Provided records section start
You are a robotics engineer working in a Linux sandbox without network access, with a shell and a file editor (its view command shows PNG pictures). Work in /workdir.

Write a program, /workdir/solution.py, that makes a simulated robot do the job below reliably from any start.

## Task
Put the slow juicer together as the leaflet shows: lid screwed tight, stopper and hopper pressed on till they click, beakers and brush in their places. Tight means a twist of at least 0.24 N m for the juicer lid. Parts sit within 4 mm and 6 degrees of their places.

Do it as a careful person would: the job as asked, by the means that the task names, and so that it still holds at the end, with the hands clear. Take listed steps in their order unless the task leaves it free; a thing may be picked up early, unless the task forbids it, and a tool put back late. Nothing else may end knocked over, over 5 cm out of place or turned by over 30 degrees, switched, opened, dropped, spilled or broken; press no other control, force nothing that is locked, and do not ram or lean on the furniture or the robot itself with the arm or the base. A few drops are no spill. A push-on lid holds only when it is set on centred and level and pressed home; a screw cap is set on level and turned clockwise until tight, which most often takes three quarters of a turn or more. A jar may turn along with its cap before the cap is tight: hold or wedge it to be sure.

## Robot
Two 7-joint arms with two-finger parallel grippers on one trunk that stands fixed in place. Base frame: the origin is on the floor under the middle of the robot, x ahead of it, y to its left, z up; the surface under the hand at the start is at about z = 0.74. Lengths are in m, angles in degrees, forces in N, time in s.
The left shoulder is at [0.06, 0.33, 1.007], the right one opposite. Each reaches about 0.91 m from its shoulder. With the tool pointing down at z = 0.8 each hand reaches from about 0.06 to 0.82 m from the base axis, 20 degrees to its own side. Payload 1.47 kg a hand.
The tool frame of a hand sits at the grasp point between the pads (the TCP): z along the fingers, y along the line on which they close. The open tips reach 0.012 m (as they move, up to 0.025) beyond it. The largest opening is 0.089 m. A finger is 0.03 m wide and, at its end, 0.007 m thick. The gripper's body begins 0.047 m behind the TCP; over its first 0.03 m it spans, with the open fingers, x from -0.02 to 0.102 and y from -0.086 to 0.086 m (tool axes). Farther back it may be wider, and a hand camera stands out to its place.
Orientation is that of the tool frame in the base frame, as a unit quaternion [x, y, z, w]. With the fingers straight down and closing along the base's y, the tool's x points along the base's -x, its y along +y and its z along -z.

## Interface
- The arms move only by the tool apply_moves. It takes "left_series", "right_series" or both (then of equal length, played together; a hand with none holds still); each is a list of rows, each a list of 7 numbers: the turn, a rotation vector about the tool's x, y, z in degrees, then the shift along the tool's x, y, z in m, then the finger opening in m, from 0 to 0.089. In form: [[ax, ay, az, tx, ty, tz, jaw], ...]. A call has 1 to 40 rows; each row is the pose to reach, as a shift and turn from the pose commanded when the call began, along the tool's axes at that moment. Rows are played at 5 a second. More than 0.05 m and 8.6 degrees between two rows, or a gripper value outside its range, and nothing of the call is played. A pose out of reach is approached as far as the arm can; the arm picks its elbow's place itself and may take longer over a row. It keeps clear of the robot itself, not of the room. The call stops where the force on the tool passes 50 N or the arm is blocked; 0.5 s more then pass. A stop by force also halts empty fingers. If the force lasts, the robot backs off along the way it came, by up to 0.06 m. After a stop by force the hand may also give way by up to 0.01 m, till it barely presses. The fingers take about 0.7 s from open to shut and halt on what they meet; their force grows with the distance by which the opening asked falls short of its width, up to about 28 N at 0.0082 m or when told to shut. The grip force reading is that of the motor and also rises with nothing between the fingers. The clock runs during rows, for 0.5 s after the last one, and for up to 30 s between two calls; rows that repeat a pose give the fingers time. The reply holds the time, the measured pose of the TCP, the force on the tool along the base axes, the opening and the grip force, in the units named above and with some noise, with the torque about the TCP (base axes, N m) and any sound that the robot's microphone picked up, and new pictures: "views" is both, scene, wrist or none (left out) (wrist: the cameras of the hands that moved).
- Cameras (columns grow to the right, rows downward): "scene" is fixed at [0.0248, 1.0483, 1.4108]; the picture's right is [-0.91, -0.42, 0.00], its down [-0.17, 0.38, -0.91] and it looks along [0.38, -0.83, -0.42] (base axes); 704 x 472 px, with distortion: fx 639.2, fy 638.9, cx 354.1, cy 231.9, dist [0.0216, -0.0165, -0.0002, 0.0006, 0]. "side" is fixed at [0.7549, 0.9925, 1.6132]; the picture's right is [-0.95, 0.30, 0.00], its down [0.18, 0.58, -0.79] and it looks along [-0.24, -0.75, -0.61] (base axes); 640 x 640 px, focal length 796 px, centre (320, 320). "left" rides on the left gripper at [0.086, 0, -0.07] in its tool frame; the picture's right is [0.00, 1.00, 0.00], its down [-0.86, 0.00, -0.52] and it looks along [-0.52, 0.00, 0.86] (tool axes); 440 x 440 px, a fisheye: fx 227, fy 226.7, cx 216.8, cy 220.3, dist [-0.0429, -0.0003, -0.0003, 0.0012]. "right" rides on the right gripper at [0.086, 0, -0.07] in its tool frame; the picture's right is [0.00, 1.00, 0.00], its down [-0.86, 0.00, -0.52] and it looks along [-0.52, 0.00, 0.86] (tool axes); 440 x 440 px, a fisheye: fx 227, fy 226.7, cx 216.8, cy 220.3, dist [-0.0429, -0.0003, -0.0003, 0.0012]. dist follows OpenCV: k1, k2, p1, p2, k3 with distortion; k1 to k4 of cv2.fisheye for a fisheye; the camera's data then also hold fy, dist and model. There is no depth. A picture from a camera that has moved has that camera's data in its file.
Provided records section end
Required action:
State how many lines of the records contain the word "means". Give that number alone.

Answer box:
2